Campbell viewed the policies of Virginia's state government as harmful to the residents of northwestern Virginia. When the Ordinance of Secession was adopted at the Convention of 1861, Campbell again turned to the power of the press by using his newspaper's popularity to promote the perceived benefits western Virginians might enjoy by establishing a new state. President Lincoln purportedly told West Virginia's Governor Pierpont that a timely letter written by Archibald Campbell had persuaded him to sign the bill that admitted West Virginia to the Union as a new state over his cabinet's opposition. Campbell also used his influence to champion the abolition of slavery as a provision in the first constitution of West Virginia.

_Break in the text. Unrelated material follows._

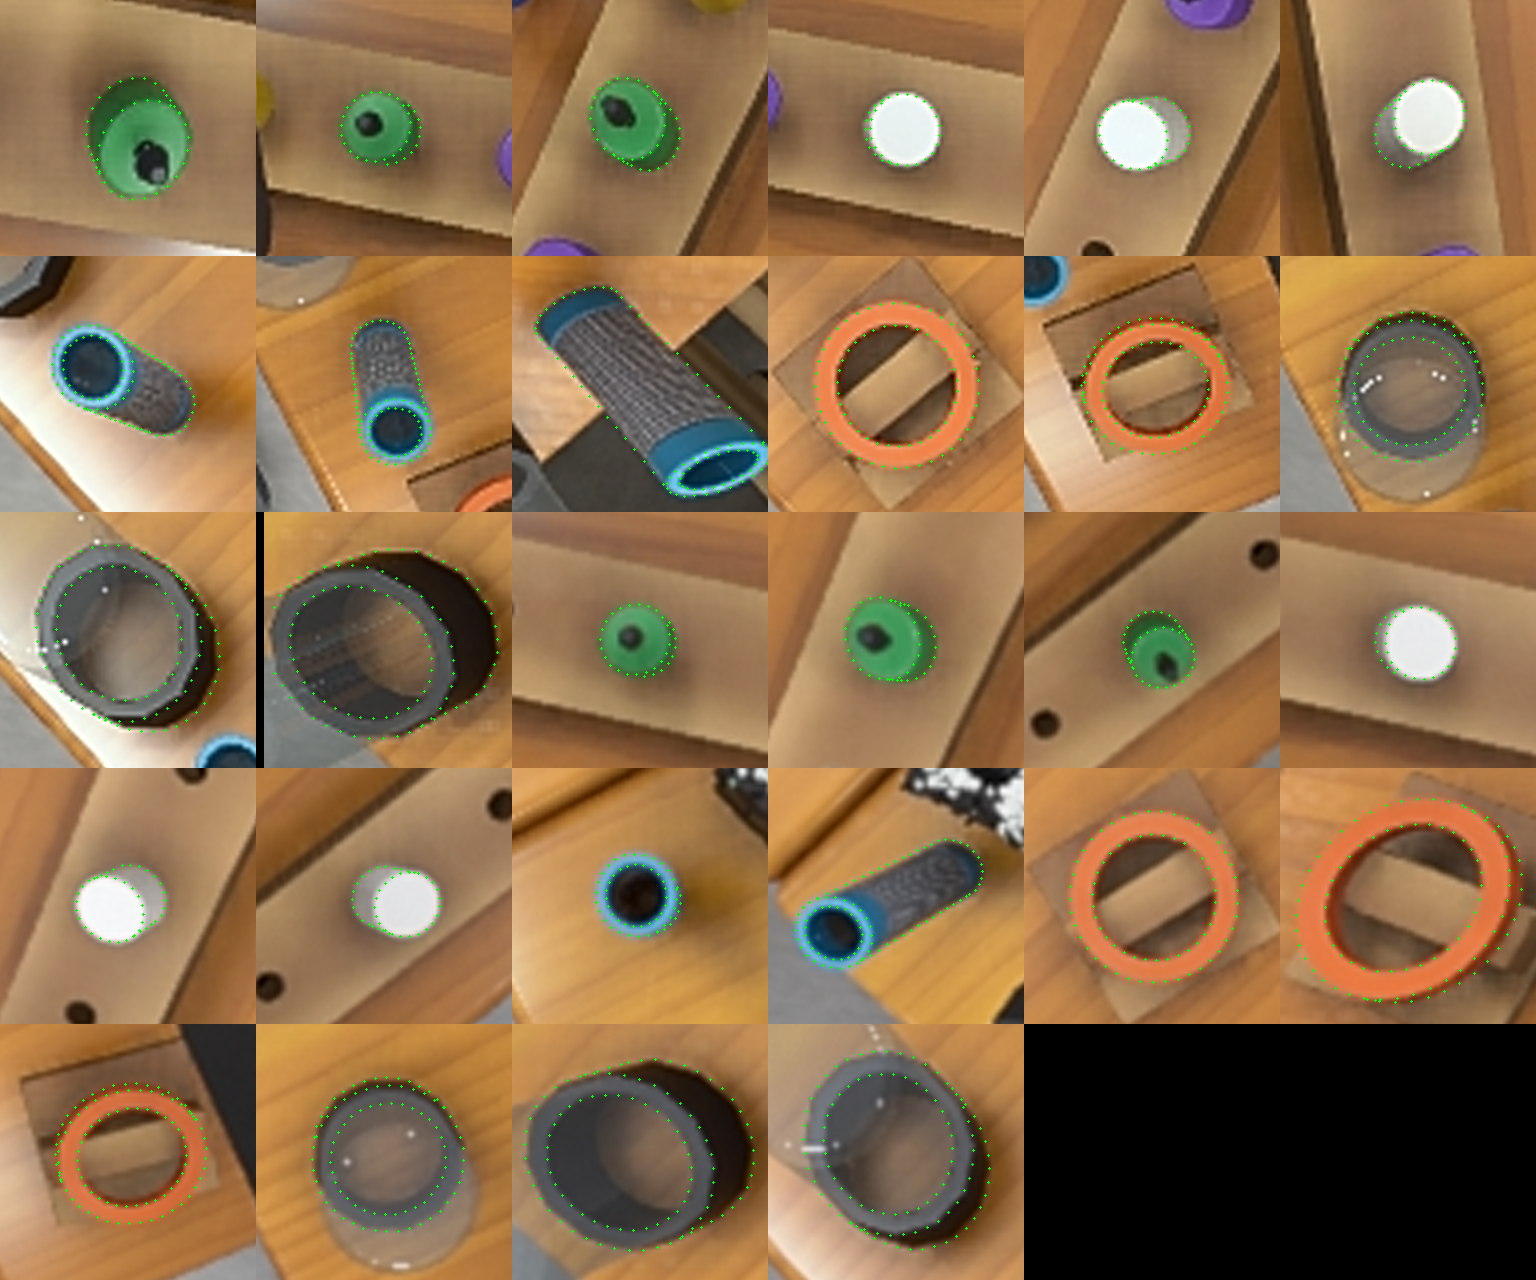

During and after the Civil War, Campbell viewed himself as a staunch Republican. But that allegiance was tested when he felt Party interests did not align with what he felt was best for West Virginia. By 1880, his vocal disagreements with party leaders on several issues had nearly resulted in his expulsion from the national convention. Despite the threat, he was able to lend his support to his friend, James A. Garfield's presidential nomination. After his election, President Garfield selected Campbell to serve as ambassador to China, but was killed before the supporting paperwork was finalized. Campbell, himself, appears to have been content to avoid seeking public office or government appointment.

== Personal life ==
Campbell married Annie W. Crawford in Wheeling, West Virginia, on March 10, 1864. Annie subsequently gave birth to a son and later, a daughter. After Annie later died, Campbell took a second wife named Mary H., whose surname is unknown. One daughter is known to have been born to the couple.

== Death and legacy ==
Campbell gradually withdrew from his day-to-day editing and publishing responsibilities at the Intelligencer to allocate more time to other business pursuits and personal interests. He suffered a stroke and died on February 13, 1899, while visiting his sister in Missouri. He is interred at Greenwood Cemetery in Wheeling.

Campbell was inducted into the Wheeling Hall of Fame in 1980.